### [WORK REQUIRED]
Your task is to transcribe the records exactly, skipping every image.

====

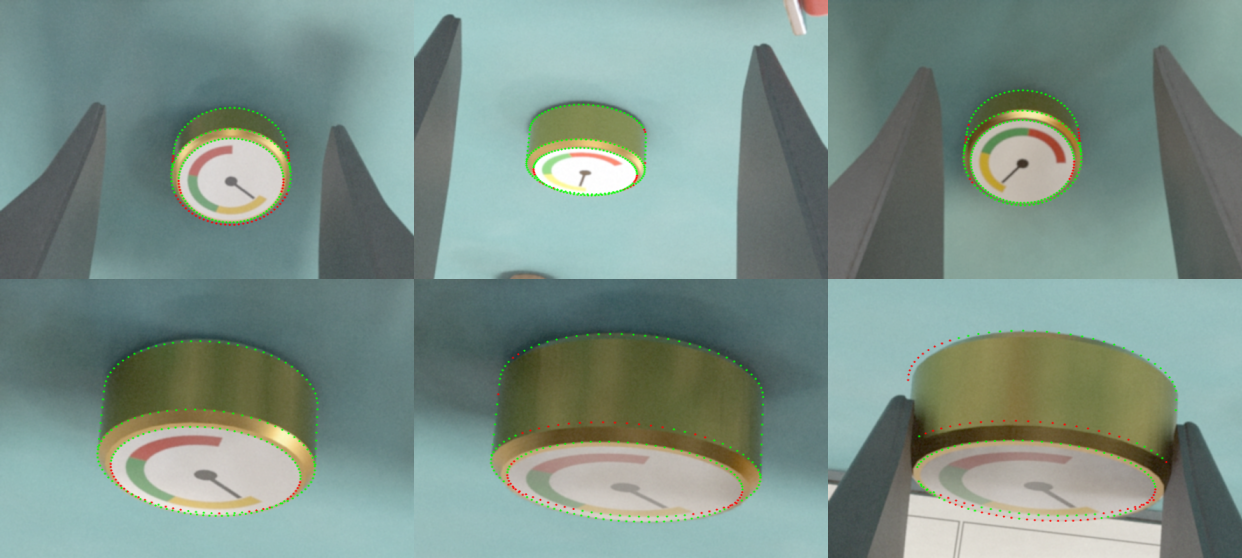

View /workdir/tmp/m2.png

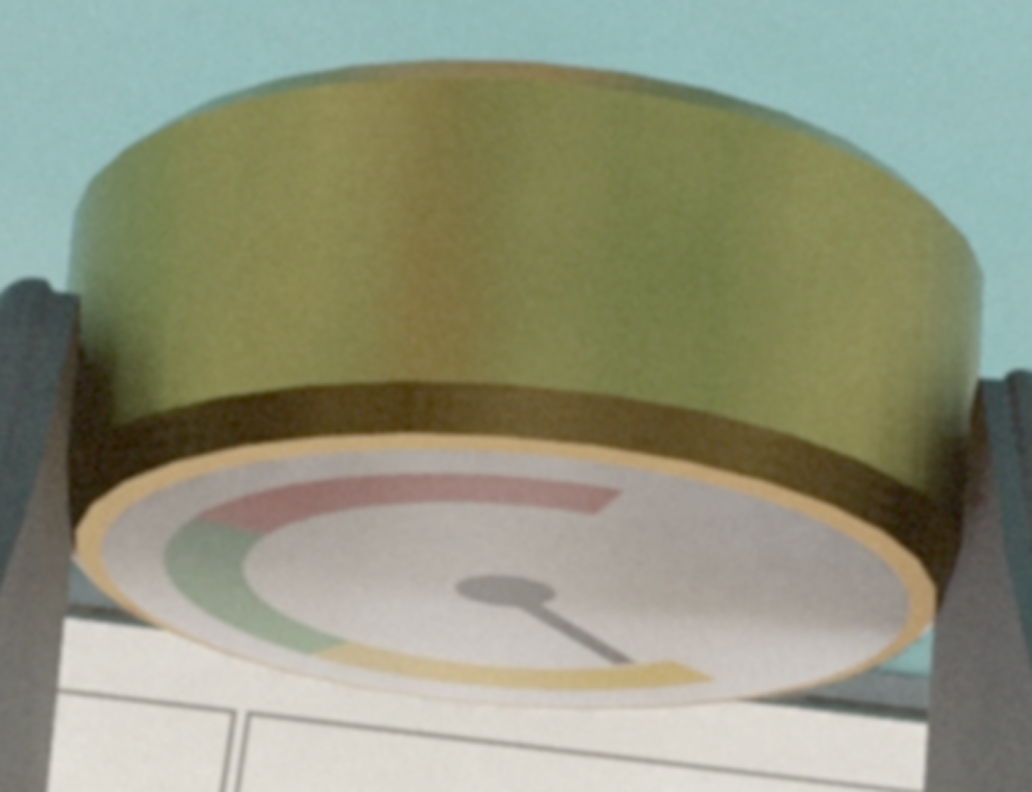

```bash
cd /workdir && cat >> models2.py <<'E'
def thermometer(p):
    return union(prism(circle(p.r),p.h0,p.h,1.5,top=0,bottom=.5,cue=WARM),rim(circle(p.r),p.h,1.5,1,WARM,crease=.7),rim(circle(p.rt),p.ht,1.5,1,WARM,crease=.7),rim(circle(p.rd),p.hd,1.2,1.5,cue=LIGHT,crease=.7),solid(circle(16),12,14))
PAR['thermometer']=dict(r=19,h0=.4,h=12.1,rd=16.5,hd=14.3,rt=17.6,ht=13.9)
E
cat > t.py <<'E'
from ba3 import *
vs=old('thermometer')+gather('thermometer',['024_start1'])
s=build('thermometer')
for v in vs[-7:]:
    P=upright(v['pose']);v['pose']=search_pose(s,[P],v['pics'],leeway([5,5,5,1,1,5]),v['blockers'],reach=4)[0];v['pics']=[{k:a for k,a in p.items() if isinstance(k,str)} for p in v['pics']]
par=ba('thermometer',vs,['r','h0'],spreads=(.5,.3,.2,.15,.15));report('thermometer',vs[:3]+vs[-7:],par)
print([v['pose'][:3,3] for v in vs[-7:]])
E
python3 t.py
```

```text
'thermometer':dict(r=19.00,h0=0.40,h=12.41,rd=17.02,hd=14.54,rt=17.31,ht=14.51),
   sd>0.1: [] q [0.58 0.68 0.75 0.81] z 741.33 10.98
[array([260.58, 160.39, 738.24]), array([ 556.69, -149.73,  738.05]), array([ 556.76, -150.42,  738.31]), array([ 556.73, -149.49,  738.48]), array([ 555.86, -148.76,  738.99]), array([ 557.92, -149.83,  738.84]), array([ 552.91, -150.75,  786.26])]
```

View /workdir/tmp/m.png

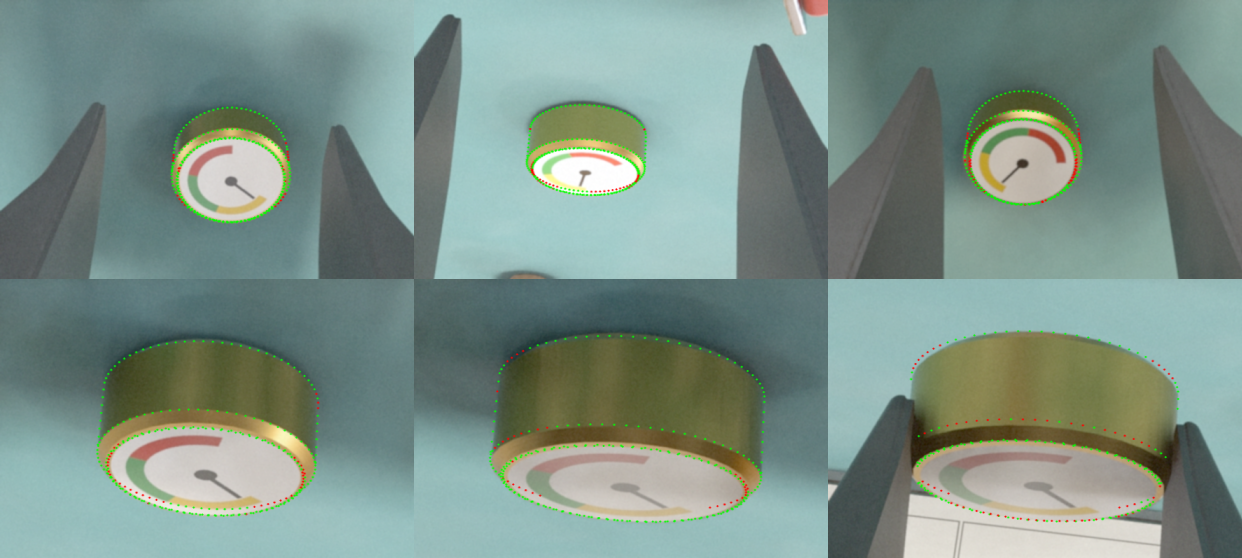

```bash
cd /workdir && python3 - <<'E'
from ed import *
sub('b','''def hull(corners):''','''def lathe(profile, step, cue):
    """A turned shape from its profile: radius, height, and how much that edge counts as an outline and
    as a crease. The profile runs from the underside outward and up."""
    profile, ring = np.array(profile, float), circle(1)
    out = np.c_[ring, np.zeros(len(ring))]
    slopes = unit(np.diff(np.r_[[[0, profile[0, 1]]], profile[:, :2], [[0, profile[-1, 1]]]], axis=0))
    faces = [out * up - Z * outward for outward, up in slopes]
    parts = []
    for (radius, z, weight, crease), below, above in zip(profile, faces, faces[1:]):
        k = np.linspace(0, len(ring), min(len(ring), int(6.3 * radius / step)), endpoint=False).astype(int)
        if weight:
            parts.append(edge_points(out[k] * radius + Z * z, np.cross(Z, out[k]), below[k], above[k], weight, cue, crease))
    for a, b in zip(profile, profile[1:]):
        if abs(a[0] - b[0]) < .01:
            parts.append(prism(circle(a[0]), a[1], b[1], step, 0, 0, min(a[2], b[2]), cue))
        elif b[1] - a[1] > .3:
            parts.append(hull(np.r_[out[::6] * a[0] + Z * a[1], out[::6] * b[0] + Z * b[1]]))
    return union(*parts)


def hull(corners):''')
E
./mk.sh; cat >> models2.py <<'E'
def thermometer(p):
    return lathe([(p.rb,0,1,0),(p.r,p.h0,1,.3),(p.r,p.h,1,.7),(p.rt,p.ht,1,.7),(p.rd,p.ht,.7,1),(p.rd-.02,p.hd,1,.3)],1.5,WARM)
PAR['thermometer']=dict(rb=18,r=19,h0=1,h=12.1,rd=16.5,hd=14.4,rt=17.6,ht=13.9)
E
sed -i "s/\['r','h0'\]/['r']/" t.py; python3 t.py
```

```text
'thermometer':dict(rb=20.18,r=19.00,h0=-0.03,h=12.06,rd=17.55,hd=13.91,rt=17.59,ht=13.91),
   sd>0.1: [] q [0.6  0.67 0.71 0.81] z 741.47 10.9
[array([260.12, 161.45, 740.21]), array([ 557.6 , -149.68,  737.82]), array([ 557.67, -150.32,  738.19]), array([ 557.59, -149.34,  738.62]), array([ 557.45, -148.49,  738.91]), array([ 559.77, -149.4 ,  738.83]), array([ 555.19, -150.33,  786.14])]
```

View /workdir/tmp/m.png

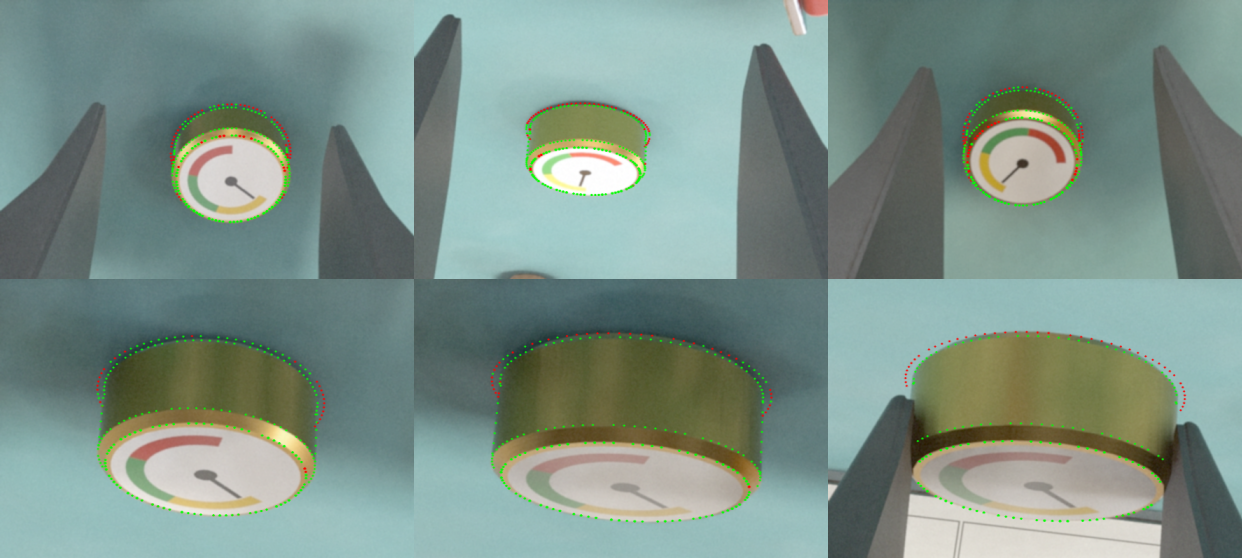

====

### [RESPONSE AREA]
View /workdir/tmp/m2.png


```bash
cd /workdir && cat >> models2.py <<'E'
def thermometer(p):
    return union(prism(circle(p.r),p.h0,p.h,1.5,top=0,bottom=.5,cue=WARM),rim(circle(p.r),p.h,1.5,1,WARM,crease=.7),rim(circle(p.rt),p.ht,1.5,1,WARM,crease=.7),rim(circle(p.rd),p.hd,1.2,1.5,cue=LIGHT,crease=.7),solid(circle(16),12,14))
PAR['thermometer']=dict(r=19,h0=.4,h=12.1,rd=16.5,hd=14.3,rt=17.6,ht=13.9)
E
cat > t.py <<'E'
from ba3 import *
vs=old('thermometer')+gather('thermometer',['024_start1'])
s=build('thermometer')
for v in vs[-7:]:
    P=upright(v['pose']);v['pose']=search_pose(s,[P],v['pics'],leeway([5,5,5,1,1,5]),v['blockers'],reach=4)[0];v['pics']=[{k:a for k,a in p.items() if isinstance(k,str)} for p in v['pics']]
par=ba('thermometer',vs,['r','h0'],spreads=(.5,.3,.2,.15,.15));report('thermometer',vs[:3]+vs[-7:],par)
print([v['pose'][:3,3] for v in vs[-7:]])
E
python3 t.py
```

```text
'thermometer':dict(r=19.00,h0=0.40,h=12.41,rd=17.02,hd=14.54,rt=17.31,ht=14.51),
   sd>0.1: [] q [0.58 0.68 0.75 0.81] z 741.33 10.98
[array([260.58, 160.39, 738.24]), array([ 556.69, -149.73,  738.05]), array([ 556.76, -150.42,  738.31]), array([ 556.73, -149.49,  738.48]), array([ 555.86, -148.76,  738.99]), array([ 557.92, -149.83,  738.84]), array([ 552.91, -150.75,  786.26])]
```

View /workdir/tmp/m.png


```bash
cd /workdir && python3 - <<'E'
from ed import *
sub('b','''def hull(corners):''','''def lathe(profile, step, cue):
    """A turned shape from its profile: radius, height, and how much that edge counts as an outline and
    as a crease. The profile runs from the underside outward and up."""
    profile, ring = np.array(profile, float), circle(1)
    out = np.c_[ring, np.zeros(len(ring))]
    slopes = unit(np.diff(np.r_[[[0, profile[0, 1]]], profile[:, :2], [[0, profile[-1, 1]]]], axis=0))
    faces = [out * up - Z * outward for outward, up in slopes]
    parts = []
    for (radius, z, weight, crease), below, above in zip(profile, faces, faces[1:]):
        k = np.linspace(0, len(ring), min(len(ring), int(6.3 * radius / step)), endpoint=False).astype(int)
        if weight:
            parts.append(edge_points(out[k] * radius + Z * z, np.cross(Z, out[k]), below[k], above[k], weight, cue, crease))
    for a, b in zip(profile, profile[1:]):
        if abs(a[0] - b[0]) < .01:
            parts.append(prism(circle(a[0]), a[1], b[1], step, 0, 0, min(a[2], b[2]), cue))
        elif b[1] - a[1] > .3:
            parts.append(hull(np.r_[out[::6] * a[0] + Z * a[1], out[::6] * b[0] + Z * b[1]]))
    return union(*parts)


def hull(corners):''')
E
./mk.sh; cat >> models2.py <<'E'
def thermometer(p):
    return lathe([(p.rb,0,1,0),(p.r,p.h0,1,.3),(p.r,p.h,1,.7),(p.rt,p.ht,1,.7),(p.rd,p.ht,.7,1),(p.rd-.02,p.hd,1,.3)],1.5,WARM)
PAR['thermometer']=dict(rb=18,r=19,h0=1,h=12.1,rd=16.5,hd=14.4,rt=17.6,ht=13.9)
E
sed -i "s/\['r','h0'\]/['r']/" t.py; python3 t.py
```

```text
'thermometer':dict(rb=20.18,r=19.00,h0=-0.03,h=12.06,rd=17.55,hd=13.91,rt=17.59,ht=13.91),
   sd>0.1: [] q [0.6  0.67 0.71 0.81] z 741.47 10.9
[array([260.12, 161.45, 740.21]), array([ 557.6 , -149.68,  737.82]), array([ 557.67, -150.32,  738.19]), array([ 557.59, -149.34,  738.62]), array([ 557.45, -148.49,  738.91]), array([ 559.77, -149.4 ,  738.83]), array([ 555.19, -150.33,  786.14])]
```

View /workdir/tmp/m.png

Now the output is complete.